Frequent KGOU political analyst and University of Oklahoma Political Science Professor Keith Gaddie is a recognized expert on the redistricting process that follows each census count. He came to the KGOU studios to provide a census and redistricting primer.

These data provide the first look at population counts for small areas and race, Hispanic origin, voting age and housing unit data released from the 2010 Census.

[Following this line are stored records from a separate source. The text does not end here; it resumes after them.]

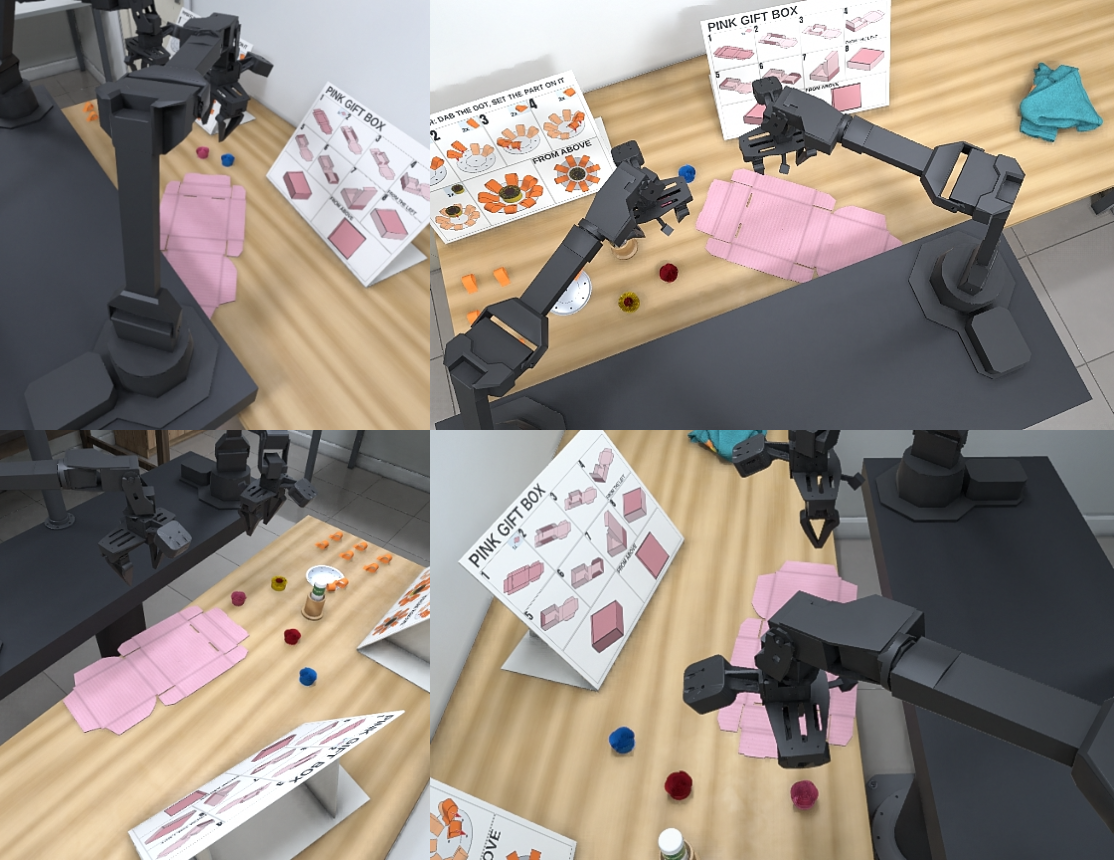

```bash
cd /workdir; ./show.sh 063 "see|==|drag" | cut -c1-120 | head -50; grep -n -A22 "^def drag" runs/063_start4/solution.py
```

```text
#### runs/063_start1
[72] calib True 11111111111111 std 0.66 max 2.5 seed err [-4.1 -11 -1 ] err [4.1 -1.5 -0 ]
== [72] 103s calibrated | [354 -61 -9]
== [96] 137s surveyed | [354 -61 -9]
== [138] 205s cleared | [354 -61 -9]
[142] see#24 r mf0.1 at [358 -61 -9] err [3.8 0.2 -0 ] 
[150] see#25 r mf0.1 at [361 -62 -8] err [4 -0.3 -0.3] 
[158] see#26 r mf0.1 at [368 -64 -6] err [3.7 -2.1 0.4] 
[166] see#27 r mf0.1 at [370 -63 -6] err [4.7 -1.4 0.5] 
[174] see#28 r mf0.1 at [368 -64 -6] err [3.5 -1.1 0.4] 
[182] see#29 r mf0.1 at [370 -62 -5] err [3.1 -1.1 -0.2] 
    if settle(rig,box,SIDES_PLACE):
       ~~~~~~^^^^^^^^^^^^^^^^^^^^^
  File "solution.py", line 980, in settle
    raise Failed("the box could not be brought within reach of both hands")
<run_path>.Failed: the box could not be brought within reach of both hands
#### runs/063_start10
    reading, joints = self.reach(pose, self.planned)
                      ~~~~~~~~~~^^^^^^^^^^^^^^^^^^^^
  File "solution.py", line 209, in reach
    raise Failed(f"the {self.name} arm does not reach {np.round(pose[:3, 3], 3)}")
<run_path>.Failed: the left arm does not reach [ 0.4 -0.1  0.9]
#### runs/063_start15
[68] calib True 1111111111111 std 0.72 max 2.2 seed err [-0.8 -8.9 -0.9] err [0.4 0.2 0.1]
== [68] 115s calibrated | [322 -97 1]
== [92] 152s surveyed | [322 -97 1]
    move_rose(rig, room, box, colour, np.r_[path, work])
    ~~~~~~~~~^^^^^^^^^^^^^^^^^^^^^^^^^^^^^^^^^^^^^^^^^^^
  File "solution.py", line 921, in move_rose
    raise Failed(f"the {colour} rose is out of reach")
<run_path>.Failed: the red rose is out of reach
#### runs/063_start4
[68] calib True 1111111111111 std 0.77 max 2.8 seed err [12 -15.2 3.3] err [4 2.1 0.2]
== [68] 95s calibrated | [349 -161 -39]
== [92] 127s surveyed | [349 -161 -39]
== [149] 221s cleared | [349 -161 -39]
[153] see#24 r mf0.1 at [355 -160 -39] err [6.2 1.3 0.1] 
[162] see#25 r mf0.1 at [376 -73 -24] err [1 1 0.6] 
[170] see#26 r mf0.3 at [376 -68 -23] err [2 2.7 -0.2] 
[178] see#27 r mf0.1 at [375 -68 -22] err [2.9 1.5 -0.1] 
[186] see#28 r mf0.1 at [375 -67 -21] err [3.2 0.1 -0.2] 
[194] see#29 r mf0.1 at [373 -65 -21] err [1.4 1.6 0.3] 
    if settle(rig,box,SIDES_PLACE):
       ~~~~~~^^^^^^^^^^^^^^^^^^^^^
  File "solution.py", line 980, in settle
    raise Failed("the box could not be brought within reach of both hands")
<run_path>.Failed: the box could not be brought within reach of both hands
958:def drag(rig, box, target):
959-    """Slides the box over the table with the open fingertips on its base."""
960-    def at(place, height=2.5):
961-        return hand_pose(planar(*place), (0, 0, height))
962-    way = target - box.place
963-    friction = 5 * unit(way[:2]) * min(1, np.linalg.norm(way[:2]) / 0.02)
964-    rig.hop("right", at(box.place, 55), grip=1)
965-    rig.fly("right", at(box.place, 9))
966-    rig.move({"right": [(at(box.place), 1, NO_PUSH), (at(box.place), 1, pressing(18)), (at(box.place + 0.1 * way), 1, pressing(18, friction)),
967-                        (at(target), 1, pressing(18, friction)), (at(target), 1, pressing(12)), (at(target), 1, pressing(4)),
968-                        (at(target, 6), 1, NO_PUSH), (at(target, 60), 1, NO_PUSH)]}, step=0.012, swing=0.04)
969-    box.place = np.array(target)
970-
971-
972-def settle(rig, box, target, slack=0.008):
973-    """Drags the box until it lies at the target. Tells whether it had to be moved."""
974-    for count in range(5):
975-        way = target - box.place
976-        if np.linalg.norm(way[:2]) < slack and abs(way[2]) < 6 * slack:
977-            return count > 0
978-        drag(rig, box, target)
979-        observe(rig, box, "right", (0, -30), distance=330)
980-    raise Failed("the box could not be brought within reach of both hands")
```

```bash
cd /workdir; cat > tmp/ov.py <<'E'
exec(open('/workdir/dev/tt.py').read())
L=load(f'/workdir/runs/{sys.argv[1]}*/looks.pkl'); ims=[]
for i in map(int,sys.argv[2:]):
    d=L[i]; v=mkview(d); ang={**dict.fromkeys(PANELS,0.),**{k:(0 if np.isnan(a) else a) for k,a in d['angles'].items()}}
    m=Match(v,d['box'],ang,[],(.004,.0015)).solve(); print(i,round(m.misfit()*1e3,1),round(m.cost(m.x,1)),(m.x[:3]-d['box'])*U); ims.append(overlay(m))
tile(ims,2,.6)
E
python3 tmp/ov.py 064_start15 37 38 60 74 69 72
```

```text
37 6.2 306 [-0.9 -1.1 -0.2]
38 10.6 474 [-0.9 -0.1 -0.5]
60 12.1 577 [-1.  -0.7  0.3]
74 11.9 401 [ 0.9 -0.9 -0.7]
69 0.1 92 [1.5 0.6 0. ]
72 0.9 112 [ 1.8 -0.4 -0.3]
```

Data for Oklahoma show that the five most populous incorporated places and their 2010 Census counts are Oklahoma City, 579,999; Tulsa, 391,906; Norman, 110,925; Broken Arrow, 98,850; and Lawton, 96,867. Oklahoma City grew by 14.6 percent since the 2000 Census. Tulsa decreased by 0.3 percent, Norman grew by 15.9 percent, Broken Arrow grew by 32.0 percent, and Lawton grew by 4.4 percent.

Use the Census Widget to learn more about the 2010 count.

The largest county is Oklahoma with a population of 718,633. Its population grew by 8.8 percent since 2000. The other counties in the top five include Tulsa, with a population of 603,403 (increase of 7.1 percent); Cleveland, 255,755 (increase of 22.9 percent); Comanche, 124,098 (increase of 7.9 percent); and Canadian, 115,541 (increase of 31.8 percent).